CCRIF is able to make quick payments because it offers parametric insurance policies. Parametric insurance policies are insurance contracts that make payments based on the intensity of an event (for example, hurricane wind speed, earthquake intensity, volume of rainfall) and the amount of loss calculated in a pre-agreed model caused by these events. Therefore, payouts can be made very quickly and CCRIF is committed to making payments within 14 days of an event that triggers a country’s policy. This is different from traditional or indemnity insurance settlements that require an on-the-ground assessment of individual losses after an event before a payment can be made. CCRIF and the risk insurance it provides will play a key role in advancing Agenda 2030 sustainable development goals and generally development that “leaves no one behind”.
About CCRIF SPC: CCRIF SPC is a segregated portfolio company, owned, operated and registered in the Caribbean. It limits the financial impact of catastrophic hurricanes, earthquakes and excess rainfall events to Caribbean and – since 2015 – Central American governments by quickly providing short-term liquidity when a parametric insurance policy is triggered. It is the world’s first regional fund utilising parametric insurance, giving member governments the unique opportunity to purchase earthquake, hurricane and excess rainfall catastrophe coverage with lowest-possible pricing. CCRIF was developed under the technical leadership of the World Bank and with a grant from the Government of Japan. It was capitalized through contributions to a Multi-Donor Trust Fund (MDTF) by the Government of Canada, the European Union, the World Bank, the governments of the UK and France, the Caribbean Development Bank and the governments of Ireland and Bermuda, as well as through membership fees paid by participating governments. In 2014, an MDTF was established by the World Bank to support the development of CCRIF SPC’s new products for current and potential members, and facilitate the entry for Central American countries and additional Caribbean countries.
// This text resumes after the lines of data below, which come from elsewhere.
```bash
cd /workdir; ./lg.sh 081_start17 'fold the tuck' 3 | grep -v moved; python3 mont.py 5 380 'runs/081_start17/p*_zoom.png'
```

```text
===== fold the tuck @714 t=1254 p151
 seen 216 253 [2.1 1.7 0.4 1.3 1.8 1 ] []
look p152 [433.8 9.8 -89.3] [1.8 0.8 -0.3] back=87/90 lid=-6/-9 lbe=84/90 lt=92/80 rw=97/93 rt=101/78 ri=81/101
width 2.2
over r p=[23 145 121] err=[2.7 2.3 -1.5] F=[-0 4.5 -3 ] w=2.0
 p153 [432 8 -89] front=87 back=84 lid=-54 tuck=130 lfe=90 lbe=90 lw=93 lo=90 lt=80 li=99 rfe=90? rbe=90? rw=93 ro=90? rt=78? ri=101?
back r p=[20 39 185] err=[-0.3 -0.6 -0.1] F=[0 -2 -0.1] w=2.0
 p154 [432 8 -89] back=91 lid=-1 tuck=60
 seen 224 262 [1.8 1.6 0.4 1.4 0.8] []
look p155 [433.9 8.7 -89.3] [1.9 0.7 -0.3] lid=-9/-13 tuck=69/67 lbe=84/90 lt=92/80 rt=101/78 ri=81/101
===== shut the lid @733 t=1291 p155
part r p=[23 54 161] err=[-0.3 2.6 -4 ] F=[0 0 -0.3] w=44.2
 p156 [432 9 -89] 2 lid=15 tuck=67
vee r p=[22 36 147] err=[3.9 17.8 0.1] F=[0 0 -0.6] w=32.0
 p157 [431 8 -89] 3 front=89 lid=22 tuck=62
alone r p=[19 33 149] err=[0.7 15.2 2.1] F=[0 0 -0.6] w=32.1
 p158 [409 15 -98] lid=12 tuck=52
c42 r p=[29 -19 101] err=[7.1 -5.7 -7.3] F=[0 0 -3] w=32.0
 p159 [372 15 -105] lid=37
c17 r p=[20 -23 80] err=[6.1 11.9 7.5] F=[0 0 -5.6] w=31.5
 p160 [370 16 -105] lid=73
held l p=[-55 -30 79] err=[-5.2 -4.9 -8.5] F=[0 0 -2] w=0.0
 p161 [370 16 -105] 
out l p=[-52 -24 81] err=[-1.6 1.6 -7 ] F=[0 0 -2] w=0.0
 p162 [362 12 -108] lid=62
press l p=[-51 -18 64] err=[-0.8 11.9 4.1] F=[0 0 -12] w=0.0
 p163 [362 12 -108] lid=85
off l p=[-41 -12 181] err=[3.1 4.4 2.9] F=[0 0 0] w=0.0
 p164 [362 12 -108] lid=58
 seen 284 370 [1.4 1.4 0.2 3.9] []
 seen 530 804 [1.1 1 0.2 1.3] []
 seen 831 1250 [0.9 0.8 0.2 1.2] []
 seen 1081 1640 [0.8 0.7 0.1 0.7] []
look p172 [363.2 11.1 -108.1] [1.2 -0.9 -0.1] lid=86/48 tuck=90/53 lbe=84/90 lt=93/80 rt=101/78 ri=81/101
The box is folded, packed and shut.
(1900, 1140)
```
The MDTF currently channels funds from various donors, including: Canada, through Global Affairs Canada; the United States, through the Department of the Treasury; the European Union, through the European Commission, and Germany, through the Federal Ministry for Economic Cooperation and Development and KfW. In 2017, the Caribbean Development Bank, with resources provided by Mexico, approved a grant to CCRIF SPC to provide enhanced insurance coverage to the Bank’s Borrowing Member Countries and in 2018, the Government of Ireland provided support to CCRIF.